Plato: The Importance of Knowledge

             Plato, in his work The Republic, deals with the issue of living a good life. He presents his argument through two questions: what is justice in the state and what is a just individual? These two provoking inquiries naturally bring about many others. One of these questions is: how should the citizens of a state be educated? “Plato was the first who conceived the method of knowledge…He was the greatest metaphysical genius whom the world has seen; and in him, more than in any other ancient thinker, the germs of future knowledge are contained.” Plato was passionate about the importance of knowledge. He saw two worlds, the sensible and the intelligible, each having its own type of knowledge. These two worlds could be divided by a line: the upper part was the intelligible world and the lower part consisted of the visible world.
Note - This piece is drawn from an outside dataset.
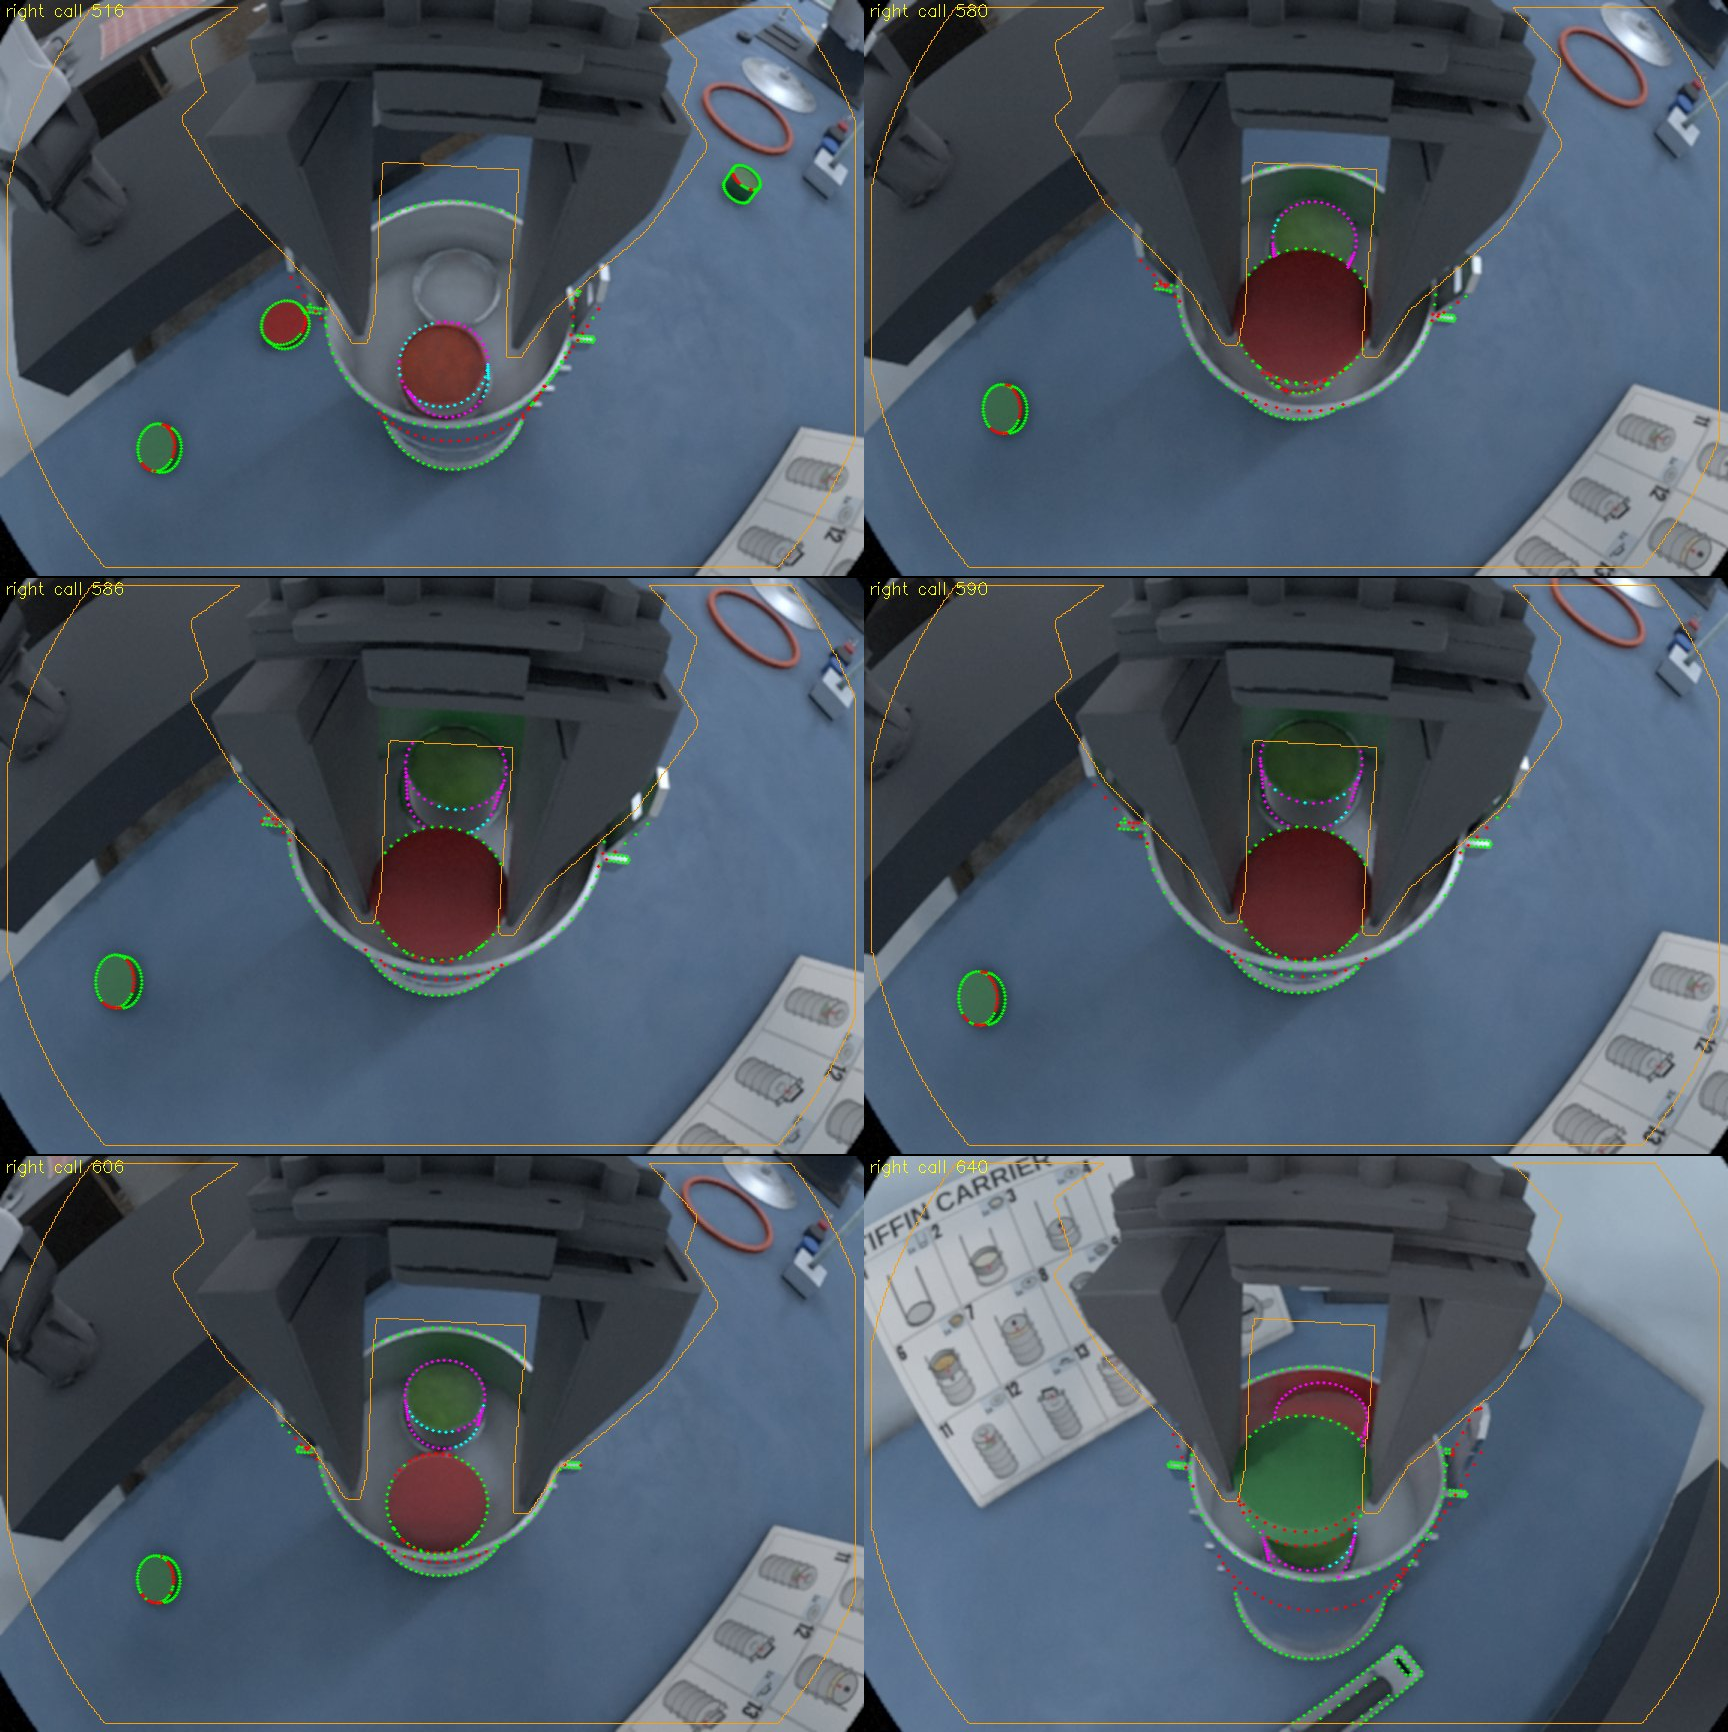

In the visible world men only have opinions, illusions, and beliefs, but only see reflections of reality. Their beliefs in the lower world may guide them in life but do not require reaching conclusions with certainty. The intelligible world, however, contains two sub-regions. One is reason. This includes knowledge of things that can be accepted without question. The second sub-region, the highest a man can reach, is intelligence. This is when a man has an understanding of the ultimate good. Plato’s emphasis on the importance of knowledge led him to write in 360 BCE, in The Republic, “It is better to be unborn than untaught: for ignorance is the root of misfortune.” This passionate statement is more than Plato’s
             philosophy, it is his reality. The ideal State could not be attained without knowledge which leads to virtue and reformation.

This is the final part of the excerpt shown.